Dans la région Centrale du Togo, la saison agricole entre dans une phase décisive avec le démarrage effectif du ramassage des noix de cajou. Pour de nombreux ménages ruraux, cette période représente une source essentielle de revenus, qui conditionne une grande partie de l’économie familiale pour l’année.
Après les récoltes du maïs et du soja, les producteurs concentrent désormais leurs efforts sur les vergers de cajou. Le travail consiste à collecter rapidement les noix tombées afin d’éviter leur détérioration et de préserver leur valeur commerciale. La qualité du ramassage reste un facteur déterminant pour la commercialisation.

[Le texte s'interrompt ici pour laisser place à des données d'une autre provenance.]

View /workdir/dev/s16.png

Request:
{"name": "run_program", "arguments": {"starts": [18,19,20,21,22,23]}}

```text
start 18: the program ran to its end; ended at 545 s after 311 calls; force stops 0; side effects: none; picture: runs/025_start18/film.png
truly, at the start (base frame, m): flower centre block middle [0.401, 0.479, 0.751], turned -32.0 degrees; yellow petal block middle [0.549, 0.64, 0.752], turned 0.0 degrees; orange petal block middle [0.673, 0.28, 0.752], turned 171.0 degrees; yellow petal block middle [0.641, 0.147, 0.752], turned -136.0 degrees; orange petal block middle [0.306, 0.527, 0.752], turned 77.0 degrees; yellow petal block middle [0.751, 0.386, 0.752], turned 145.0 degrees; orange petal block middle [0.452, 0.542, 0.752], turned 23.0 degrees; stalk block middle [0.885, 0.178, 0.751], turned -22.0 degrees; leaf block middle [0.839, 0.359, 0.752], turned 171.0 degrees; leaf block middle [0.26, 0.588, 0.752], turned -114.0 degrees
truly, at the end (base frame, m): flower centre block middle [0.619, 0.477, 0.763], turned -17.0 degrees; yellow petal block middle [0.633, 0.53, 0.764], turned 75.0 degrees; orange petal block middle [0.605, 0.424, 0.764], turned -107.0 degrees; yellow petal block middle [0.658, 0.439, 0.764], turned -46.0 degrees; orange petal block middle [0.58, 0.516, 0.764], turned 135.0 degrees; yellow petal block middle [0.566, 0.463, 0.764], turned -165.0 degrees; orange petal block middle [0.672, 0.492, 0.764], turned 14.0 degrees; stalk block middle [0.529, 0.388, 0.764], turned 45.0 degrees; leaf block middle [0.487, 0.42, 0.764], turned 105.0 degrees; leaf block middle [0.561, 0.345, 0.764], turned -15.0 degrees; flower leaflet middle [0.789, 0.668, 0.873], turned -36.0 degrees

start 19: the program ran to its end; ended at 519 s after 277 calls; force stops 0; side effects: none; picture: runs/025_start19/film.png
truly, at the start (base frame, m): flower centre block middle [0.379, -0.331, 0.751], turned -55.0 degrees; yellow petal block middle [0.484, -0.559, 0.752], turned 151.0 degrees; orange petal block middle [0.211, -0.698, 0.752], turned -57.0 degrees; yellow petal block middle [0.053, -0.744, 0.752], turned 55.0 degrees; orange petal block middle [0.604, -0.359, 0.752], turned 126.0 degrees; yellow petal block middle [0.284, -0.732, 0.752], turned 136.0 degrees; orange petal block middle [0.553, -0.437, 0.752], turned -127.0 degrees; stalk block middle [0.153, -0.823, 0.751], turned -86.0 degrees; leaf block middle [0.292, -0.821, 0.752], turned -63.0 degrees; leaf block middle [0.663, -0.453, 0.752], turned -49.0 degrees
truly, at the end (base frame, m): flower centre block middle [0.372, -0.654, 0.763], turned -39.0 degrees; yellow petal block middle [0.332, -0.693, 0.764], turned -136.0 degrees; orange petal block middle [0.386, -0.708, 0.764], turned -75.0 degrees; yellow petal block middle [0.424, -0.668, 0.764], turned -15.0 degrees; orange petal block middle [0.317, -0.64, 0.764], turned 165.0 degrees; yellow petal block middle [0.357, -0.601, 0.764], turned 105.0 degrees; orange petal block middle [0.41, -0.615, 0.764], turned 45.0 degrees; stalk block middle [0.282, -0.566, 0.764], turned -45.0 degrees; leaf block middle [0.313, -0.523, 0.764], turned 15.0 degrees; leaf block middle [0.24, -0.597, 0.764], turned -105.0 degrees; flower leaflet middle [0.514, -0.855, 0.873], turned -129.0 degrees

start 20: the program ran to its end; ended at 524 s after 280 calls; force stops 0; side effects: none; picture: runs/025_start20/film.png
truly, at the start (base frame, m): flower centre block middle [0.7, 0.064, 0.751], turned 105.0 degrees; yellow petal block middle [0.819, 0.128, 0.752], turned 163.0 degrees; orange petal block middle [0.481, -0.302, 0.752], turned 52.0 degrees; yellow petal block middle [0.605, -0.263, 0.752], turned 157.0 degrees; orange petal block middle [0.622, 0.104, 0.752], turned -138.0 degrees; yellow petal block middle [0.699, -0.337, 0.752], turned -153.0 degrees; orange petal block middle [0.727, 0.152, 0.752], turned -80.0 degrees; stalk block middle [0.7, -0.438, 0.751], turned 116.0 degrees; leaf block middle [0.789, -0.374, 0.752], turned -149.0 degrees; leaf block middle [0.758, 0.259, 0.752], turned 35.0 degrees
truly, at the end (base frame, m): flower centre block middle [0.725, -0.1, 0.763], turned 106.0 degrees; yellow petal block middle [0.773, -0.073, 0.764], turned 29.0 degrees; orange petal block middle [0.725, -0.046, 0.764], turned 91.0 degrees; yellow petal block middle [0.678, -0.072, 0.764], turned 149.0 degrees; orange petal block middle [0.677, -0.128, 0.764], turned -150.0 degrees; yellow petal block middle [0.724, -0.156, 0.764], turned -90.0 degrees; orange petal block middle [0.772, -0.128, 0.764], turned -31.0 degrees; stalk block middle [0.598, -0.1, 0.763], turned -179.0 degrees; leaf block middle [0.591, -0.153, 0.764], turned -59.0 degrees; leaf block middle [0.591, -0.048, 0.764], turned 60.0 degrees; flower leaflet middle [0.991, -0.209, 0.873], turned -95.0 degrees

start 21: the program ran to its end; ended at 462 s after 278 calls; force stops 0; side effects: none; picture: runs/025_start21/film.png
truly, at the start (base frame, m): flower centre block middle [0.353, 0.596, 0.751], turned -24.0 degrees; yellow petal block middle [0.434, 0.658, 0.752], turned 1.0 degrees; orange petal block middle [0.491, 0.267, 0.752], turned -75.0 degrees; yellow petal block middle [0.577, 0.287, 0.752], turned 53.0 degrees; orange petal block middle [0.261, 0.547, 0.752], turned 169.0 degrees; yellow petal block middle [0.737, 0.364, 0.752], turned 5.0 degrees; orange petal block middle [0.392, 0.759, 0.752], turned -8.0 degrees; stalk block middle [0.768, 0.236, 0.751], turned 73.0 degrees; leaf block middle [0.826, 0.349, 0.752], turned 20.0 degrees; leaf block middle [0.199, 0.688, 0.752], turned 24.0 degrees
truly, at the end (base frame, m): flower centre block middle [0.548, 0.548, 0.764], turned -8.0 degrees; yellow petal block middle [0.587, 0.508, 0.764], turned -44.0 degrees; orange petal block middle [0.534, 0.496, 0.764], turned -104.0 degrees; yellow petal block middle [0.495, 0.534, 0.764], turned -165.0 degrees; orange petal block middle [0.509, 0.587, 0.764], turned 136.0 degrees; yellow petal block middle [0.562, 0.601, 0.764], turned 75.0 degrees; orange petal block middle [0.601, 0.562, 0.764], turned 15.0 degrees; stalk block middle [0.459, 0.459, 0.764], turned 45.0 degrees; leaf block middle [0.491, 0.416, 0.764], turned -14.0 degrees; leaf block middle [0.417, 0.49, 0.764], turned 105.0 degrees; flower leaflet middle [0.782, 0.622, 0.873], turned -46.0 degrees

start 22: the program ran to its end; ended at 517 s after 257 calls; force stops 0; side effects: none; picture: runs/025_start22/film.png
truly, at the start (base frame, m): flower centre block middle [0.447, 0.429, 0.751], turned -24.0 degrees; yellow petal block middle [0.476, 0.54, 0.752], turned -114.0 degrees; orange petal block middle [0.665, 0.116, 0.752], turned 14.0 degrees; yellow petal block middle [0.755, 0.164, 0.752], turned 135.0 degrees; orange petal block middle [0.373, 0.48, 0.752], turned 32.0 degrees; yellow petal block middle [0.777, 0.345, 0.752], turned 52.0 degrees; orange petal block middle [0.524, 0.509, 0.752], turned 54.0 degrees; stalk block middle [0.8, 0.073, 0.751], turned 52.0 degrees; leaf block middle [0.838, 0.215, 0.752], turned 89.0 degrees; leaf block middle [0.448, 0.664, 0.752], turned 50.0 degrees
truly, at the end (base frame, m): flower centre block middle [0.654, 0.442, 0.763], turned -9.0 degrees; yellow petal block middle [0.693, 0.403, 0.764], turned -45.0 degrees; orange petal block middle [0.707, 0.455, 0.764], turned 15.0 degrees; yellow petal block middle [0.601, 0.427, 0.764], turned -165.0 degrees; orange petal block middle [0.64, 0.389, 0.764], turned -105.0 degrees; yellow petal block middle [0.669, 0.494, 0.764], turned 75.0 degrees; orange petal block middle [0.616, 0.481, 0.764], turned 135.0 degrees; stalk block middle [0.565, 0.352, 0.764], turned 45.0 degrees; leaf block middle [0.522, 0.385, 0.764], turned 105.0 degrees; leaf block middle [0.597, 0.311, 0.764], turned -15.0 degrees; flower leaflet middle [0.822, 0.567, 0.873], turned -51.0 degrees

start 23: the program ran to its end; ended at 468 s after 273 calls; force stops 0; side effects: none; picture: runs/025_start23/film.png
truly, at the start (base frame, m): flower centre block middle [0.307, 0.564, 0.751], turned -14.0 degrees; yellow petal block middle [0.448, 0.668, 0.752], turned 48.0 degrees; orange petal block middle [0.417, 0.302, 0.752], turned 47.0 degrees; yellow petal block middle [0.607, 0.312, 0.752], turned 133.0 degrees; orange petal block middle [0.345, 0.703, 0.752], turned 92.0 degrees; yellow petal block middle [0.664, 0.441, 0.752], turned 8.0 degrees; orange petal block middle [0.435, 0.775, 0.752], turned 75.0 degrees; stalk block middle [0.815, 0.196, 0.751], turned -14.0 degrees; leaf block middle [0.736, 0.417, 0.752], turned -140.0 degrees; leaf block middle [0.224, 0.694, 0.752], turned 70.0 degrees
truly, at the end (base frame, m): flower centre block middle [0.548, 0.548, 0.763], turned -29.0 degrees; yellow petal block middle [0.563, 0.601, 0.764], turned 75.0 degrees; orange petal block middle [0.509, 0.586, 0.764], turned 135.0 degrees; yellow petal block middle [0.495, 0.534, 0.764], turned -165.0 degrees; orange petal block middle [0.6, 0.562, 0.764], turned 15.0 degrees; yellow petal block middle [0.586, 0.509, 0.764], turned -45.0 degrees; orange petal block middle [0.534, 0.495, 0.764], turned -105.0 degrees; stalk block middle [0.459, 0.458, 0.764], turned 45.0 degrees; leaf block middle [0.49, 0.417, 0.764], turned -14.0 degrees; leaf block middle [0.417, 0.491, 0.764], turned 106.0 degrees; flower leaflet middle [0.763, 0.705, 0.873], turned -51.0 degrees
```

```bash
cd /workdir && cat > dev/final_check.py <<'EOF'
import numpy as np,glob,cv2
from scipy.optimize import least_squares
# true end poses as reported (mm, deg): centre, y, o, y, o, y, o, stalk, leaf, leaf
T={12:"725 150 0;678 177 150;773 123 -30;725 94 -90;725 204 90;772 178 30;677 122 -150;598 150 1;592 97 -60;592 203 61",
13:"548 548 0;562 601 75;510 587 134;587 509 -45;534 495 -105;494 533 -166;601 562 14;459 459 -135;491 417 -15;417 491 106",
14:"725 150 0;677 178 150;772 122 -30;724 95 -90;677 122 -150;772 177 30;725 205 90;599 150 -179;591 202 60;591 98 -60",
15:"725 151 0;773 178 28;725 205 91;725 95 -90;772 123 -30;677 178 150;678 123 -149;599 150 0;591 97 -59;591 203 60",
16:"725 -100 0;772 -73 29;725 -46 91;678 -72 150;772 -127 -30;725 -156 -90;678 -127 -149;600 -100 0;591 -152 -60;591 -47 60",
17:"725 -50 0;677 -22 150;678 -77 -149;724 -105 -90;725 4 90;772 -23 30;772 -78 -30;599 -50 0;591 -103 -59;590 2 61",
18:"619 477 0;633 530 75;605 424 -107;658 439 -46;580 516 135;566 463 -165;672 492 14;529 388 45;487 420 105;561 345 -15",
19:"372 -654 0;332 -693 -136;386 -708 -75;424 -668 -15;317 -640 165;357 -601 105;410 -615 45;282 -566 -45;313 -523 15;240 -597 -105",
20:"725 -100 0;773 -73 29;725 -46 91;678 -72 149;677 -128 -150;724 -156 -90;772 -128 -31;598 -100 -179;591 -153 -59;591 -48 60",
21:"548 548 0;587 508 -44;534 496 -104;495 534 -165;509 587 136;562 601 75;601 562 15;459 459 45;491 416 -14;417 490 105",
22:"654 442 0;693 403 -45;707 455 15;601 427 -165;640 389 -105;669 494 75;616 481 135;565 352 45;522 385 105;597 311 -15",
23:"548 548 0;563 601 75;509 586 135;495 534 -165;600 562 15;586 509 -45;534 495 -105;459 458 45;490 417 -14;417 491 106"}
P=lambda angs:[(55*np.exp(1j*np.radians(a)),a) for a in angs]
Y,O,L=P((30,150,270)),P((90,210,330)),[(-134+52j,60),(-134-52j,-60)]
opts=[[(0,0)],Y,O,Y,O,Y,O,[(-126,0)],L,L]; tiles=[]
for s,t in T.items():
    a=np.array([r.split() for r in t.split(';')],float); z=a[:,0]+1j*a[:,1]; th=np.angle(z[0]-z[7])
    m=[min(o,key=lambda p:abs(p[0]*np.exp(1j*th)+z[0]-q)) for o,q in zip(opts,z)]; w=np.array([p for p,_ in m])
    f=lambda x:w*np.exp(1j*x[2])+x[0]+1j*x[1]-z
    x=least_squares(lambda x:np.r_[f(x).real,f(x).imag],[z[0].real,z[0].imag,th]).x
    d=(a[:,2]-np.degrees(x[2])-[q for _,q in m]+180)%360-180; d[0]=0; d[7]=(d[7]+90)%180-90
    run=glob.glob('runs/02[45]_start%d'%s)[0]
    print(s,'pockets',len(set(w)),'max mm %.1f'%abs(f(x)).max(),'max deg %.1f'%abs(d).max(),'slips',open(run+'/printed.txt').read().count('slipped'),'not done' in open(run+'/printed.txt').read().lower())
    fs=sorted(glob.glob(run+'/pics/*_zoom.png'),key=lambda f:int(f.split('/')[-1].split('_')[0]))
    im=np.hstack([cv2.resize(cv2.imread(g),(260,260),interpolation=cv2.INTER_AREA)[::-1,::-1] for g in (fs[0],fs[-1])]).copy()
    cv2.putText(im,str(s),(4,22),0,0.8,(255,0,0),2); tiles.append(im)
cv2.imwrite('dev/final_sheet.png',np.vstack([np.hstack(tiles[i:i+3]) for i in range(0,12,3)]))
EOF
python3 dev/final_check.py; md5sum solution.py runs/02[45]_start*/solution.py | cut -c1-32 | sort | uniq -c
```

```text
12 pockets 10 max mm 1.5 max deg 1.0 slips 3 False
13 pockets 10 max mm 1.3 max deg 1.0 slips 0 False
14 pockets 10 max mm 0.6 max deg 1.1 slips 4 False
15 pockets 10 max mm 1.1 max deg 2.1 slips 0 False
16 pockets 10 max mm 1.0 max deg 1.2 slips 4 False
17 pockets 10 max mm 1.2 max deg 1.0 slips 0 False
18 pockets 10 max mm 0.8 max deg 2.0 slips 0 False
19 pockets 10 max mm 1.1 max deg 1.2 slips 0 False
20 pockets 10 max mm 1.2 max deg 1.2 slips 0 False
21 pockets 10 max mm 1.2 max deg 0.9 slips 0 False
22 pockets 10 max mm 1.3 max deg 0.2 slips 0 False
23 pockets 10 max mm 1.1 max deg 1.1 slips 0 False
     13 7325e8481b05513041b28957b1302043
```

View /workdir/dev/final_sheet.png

Les conditions climatiques ont été globalement favorables cette campagne. Malgré une répartition inégale des pluies selon les zones, le développement des plantations a été satisfaisant. L’installation progressive de l’harmattan apporte un temps sec qui facilite le séchage naturel des noix et limite les risques de perte après récolte.
La campagne s’accompagne également d’une forte demande en main-d’œuvre. Le ramassage doit se faire dans un délai relativement court, ce qui oblige les exploitants à mobiliser rapidement des ouvriers agricoles. L’organisation du travail devient ainsi un enjeu central pour sécuriser les volumes et la qualité.
Au-delà de la production, la noix de cajou joue un rôle structurant dans l’économie locale. Les revenus générés servent notamment à financer la scolarité, les soins de santé et les investissements agricoles. Dans plusieurs localités de la région Centrale, cette culture constitue l’un des principaux leviers de stabilité économique.
Dans le Togo central, la campagne des noix de cajou s’impose donc comme une activité stratégique, à la fois agricole et économique, qui soutient durablement les communautés rurales.